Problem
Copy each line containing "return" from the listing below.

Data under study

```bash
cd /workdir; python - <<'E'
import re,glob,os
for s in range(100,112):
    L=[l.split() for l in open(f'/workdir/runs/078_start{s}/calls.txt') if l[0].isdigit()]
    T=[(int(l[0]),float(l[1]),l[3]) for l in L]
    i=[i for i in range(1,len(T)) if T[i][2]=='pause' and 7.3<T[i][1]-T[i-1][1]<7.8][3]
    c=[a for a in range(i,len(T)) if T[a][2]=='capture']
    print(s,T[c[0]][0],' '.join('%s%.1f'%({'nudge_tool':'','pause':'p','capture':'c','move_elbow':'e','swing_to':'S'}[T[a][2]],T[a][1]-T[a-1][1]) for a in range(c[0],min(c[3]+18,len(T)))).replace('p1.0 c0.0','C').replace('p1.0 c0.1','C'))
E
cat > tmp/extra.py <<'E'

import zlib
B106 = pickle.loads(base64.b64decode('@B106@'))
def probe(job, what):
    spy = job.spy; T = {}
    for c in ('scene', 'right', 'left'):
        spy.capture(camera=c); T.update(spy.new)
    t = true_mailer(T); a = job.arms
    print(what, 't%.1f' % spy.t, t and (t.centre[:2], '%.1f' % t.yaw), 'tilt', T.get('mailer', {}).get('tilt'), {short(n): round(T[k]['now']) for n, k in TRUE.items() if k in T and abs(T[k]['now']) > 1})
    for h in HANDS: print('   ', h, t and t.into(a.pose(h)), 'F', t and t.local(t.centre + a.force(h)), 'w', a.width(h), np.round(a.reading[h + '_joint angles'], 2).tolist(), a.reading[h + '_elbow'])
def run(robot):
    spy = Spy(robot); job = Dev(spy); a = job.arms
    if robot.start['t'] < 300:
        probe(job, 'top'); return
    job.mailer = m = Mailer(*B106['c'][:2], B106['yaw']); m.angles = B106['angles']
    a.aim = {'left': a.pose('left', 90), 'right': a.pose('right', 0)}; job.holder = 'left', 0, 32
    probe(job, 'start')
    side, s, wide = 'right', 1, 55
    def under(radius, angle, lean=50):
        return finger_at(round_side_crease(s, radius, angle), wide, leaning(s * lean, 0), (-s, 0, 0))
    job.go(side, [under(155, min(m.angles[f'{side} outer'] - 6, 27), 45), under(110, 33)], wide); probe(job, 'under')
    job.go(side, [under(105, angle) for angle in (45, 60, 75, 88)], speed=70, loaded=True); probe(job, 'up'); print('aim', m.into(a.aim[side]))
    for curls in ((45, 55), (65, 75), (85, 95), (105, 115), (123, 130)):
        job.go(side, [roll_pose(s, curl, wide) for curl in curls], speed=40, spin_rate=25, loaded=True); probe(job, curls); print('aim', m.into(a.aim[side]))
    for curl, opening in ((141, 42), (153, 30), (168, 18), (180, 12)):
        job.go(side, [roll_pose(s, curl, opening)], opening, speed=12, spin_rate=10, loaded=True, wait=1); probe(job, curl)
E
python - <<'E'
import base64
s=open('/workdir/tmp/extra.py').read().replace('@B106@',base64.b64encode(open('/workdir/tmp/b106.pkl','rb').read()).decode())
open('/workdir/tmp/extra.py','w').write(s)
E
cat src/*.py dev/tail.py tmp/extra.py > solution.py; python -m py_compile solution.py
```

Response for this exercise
        probe(job, 'top'); return
        return finger_at(round_side_crease(s, radius, angle), wide, leaning(s * lean, 0), (-s, 0, 0))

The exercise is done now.